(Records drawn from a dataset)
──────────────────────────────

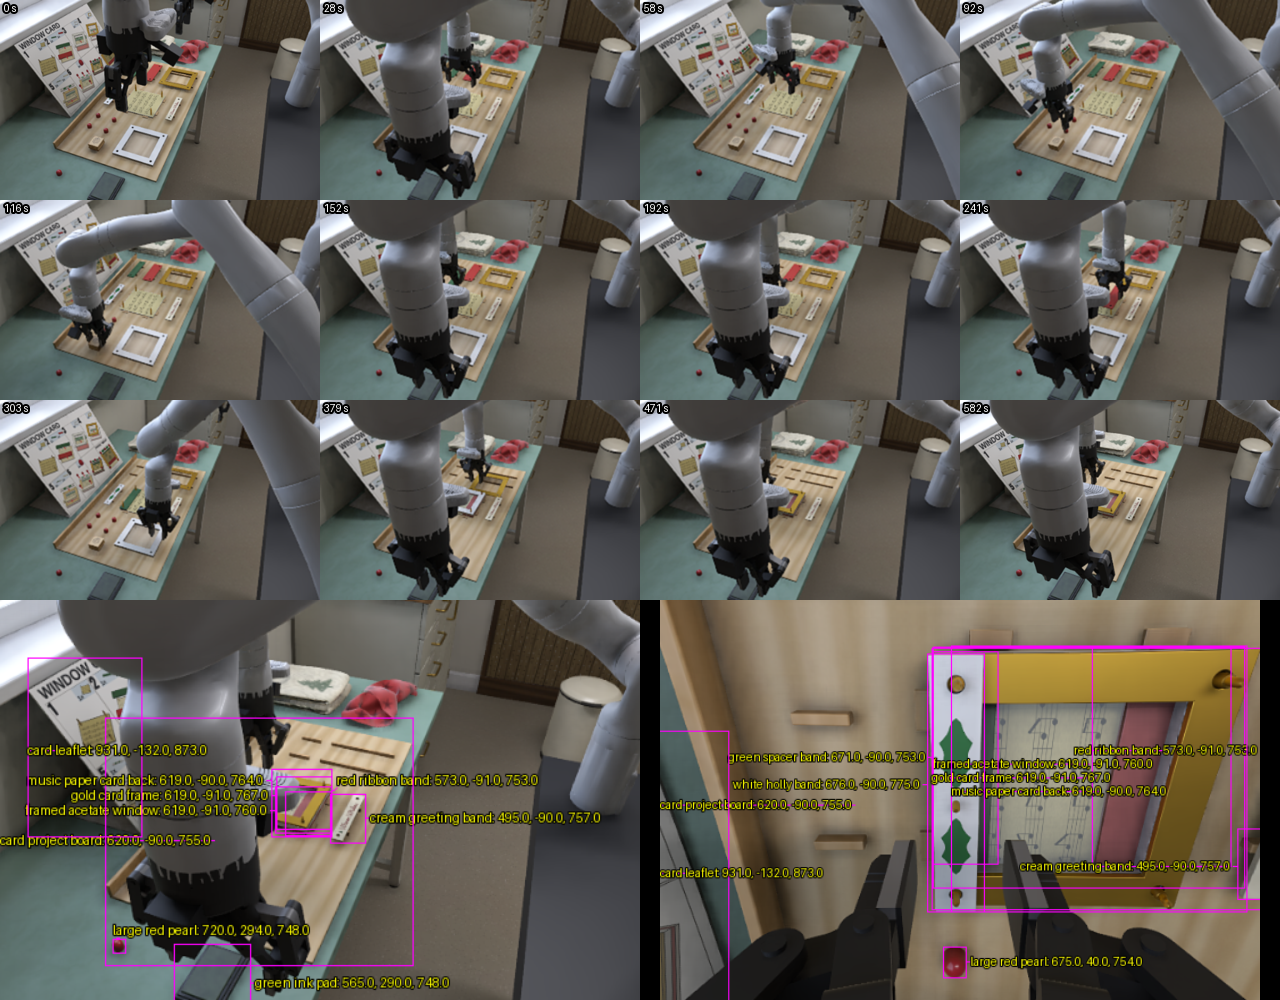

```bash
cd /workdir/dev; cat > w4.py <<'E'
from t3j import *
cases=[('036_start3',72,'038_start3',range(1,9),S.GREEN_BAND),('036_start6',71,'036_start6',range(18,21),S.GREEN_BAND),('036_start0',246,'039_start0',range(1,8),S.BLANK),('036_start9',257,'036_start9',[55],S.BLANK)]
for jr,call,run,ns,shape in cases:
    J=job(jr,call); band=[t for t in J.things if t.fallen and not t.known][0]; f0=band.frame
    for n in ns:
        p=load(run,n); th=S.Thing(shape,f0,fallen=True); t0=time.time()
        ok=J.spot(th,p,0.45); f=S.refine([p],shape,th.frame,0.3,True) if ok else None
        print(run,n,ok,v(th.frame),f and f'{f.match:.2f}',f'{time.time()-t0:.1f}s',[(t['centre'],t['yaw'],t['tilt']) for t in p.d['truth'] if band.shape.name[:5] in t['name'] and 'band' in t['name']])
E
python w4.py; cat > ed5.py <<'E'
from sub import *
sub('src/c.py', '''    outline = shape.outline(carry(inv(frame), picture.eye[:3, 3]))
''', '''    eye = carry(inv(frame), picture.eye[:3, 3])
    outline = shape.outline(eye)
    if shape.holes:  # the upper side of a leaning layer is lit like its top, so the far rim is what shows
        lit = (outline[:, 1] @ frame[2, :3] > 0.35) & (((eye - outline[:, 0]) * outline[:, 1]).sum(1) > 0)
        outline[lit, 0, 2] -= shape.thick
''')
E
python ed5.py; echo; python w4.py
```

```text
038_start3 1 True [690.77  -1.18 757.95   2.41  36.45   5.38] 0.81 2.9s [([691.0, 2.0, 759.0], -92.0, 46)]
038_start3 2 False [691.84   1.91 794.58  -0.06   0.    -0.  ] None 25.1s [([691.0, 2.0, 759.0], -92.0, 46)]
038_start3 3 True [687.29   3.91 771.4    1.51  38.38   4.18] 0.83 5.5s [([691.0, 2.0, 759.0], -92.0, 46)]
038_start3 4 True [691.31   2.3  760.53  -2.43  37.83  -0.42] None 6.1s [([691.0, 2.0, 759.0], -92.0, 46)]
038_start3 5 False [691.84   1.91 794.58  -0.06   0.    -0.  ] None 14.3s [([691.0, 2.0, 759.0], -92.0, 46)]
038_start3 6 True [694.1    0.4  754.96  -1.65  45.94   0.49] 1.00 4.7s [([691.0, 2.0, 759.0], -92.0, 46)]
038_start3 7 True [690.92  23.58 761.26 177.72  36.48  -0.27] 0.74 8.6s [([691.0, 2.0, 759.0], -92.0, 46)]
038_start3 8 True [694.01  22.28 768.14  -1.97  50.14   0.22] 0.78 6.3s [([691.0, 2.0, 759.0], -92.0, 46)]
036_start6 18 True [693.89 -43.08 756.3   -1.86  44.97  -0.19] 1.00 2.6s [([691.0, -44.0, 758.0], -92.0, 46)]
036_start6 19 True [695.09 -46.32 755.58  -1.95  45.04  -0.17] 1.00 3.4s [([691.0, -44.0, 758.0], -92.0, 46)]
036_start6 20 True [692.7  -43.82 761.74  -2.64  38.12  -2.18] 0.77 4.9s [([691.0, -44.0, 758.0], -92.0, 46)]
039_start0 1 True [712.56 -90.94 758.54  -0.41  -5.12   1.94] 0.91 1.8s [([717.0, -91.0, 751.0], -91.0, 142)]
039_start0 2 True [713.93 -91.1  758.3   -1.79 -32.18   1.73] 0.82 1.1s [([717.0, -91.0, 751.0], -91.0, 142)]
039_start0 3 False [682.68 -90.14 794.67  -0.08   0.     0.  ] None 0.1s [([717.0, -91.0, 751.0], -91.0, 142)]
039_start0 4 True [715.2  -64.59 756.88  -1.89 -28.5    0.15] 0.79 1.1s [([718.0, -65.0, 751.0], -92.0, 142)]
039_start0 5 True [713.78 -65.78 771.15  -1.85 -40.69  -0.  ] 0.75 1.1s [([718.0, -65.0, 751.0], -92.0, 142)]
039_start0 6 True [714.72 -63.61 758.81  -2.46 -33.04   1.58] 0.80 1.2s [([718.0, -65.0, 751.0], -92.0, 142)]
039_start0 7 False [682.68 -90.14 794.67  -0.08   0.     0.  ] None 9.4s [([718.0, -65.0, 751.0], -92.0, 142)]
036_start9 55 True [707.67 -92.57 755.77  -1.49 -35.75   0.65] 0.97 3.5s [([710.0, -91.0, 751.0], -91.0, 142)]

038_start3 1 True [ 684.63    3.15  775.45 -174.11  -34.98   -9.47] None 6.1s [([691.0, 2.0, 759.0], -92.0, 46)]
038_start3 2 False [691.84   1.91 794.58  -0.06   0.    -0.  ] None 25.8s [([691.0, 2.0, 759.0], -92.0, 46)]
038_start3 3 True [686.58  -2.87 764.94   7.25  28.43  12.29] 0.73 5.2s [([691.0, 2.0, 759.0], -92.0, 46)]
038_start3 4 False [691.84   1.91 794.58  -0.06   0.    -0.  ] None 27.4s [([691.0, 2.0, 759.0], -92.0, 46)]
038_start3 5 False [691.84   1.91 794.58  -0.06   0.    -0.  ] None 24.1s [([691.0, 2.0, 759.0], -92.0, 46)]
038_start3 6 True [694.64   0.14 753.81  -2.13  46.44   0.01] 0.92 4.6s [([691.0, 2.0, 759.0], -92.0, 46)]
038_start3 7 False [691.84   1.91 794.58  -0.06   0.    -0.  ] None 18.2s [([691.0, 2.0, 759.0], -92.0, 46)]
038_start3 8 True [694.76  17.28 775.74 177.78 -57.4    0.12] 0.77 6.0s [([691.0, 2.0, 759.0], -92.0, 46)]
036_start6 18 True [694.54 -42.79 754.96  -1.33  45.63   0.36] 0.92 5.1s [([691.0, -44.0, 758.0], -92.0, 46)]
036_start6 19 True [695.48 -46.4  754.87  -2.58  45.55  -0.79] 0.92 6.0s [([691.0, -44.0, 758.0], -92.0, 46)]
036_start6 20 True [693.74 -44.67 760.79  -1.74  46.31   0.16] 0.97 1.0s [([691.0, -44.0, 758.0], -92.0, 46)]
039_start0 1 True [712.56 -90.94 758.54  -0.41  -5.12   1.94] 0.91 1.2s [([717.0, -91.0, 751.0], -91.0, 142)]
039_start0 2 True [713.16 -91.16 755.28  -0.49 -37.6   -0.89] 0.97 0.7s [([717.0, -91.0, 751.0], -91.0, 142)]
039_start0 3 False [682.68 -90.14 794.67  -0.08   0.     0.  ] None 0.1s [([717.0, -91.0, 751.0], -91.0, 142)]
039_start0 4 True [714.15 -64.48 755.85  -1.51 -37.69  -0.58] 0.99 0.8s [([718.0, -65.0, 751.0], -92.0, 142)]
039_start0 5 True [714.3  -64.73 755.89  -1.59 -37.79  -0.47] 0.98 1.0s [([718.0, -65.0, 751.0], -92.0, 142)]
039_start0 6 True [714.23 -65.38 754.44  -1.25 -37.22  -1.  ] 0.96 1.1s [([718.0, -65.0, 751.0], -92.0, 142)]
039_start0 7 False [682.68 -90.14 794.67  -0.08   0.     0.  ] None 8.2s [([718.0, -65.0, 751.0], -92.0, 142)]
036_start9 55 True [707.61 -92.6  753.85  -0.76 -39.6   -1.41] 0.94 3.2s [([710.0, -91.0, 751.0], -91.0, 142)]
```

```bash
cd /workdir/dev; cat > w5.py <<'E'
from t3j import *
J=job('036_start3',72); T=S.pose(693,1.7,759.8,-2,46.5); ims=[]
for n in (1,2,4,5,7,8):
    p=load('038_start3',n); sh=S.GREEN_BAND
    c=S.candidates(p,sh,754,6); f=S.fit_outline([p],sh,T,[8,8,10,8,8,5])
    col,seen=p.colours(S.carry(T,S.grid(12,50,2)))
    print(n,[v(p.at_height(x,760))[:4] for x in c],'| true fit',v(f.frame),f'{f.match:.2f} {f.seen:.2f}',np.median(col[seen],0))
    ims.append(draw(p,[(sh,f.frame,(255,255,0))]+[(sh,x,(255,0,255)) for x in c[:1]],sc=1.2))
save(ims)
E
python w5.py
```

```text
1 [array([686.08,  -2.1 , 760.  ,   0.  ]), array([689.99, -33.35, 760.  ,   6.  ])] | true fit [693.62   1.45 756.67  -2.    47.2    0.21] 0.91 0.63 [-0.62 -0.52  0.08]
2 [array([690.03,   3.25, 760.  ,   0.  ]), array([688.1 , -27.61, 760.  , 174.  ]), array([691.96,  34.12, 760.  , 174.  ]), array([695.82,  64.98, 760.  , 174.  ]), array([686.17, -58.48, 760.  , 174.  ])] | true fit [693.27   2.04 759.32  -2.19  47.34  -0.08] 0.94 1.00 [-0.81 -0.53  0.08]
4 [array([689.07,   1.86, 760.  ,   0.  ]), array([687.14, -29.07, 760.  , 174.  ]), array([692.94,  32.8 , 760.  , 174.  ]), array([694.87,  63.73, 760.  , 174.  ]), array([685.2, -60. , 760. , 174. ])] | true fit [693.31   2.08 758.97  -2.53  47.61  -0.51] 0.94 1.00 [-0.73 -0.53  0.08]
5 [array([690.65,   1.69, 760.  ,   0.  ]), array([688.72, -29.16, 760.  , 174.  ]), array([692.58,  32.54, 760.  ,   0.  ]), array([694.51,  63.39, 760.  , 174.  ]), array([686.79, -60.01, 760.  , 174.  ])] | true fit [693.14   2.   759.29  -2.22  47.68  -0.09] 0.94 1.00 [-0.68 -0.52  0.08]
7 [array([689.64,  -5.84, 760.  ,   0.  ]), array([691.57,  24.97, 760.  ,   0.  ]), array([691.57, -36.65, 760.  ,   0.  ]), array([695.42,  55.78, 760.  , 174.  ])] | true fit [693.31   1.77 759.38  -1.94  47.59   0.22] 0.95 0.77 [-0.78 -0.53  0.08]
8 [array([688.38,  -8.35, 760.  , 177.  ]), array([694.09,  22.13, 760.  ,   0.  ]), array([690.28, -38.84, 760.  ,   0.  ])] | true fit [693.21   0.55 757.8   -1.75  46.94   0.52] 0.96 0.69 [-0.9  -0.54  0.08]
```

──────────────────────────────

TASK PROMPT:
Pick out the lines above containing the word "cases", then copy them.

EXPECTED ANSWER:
cases=[('036_start3',72,'038_start3',range(1,9),S.GREEN_BAND),('036_start6',71,'036_start6',range(18,21),S.GREEN_BAND),('036_start0',246,'039_start0',range(1,8),S.BLANK),('036_start9',257,'036_start9',[55],S.BLANK)]
for jr,call,run,ns,shape in cases:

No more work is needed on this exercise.